Guna menjawab tantangan tersebut, Lia memperkenalkan pendekatan sederhana namun fundamental melalui konsep I’m, I can, dan I have sebagai fondasi perempuan berdaya.

Menurutnya, kesadaran diri menjadi titik awal yang krusial. Perempuan perlu memahami identitas dan potensi yang dimiliki sebagai dasar membangun kepercayaan diri.

“I’m adalah bagaimana perempuan mengenali dirinya sendiri. Dari sana, akan tumbuh keyakinan untuk melangkah dan berkembang," jelasnya.

Kemudian, konsep I can menekankan pentingnya keberanian untuk bertindak dan berkontribusi.

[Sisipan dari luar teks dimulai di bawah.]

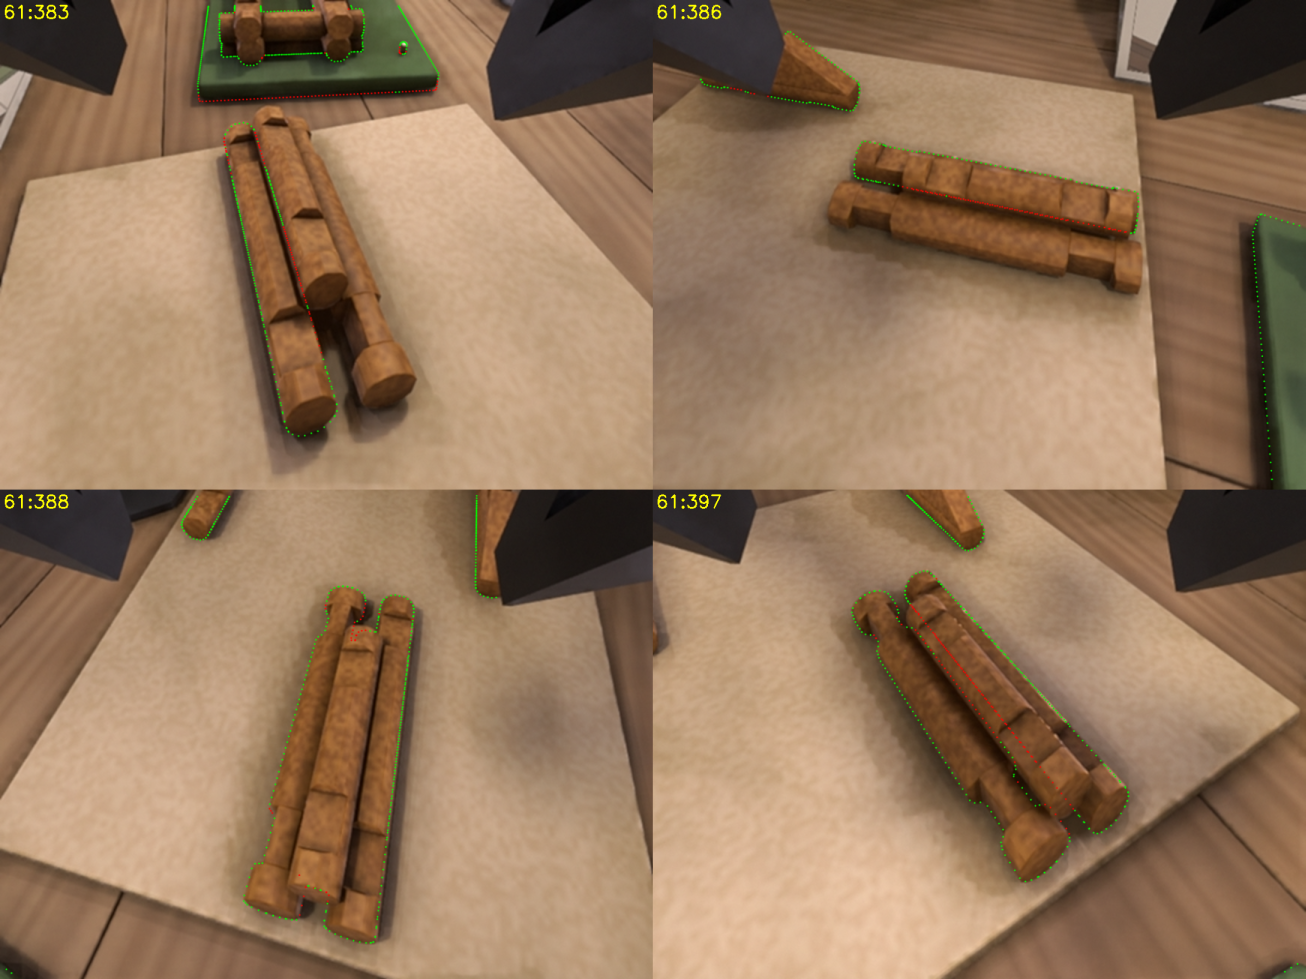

"I can berarti perempuan harus berani bergerak, mengambil peran, dan menciptakan perubahan, baik untuk dirinya maupun lingkungan sekitarnya," sambungnya.

Lalu, I have menjadi pilar dalam membangun kekuatan kolektif antarperempuan.

"I have adalah kemampuan untuk saling mendukung. Perempuan tidak bisa berjalan sendiri, tetapi harus bersama-sama saling menguatkan," imbuh senator yang akrab disapa Ning Lia ini.

Dari Kartini ke Masa Kini, Perempuan Harus Jadi 'Aktor dan Sutradara'

Perempuan masa kini menurut Lia harus mengambil peran lebih besar, tidak hanya sebagai pelaku, tetapi juga sebagai pengarah dalam kehidupan sosial dan pembangunan.

Menurutnya, perempuan harus berani menjadi 'aktor sekaligus sutradara' dalam perjalanan hidupnya sendiri. Artinya, perempuan tidak hanya menjalankan peran, tetapi juga menentukan arah dan keputusan yang berdampak luas.

Ia juga mengangkat nilai-nilai Kartini sebagai refleksi karakter perempuan modern, mulai dari kebaikan hati, kemampuan beradaptasi, sikap saling menghormati, ketangguhan, kecerdasan, kelincahan, hingga integritas.

"Perempuan harus terus bermimpi, karena mimpi adalah awal dari kepemimpinan. Dari sanalah lahir keberanian untuk melangkah dan membawa perubahan," ucapnya.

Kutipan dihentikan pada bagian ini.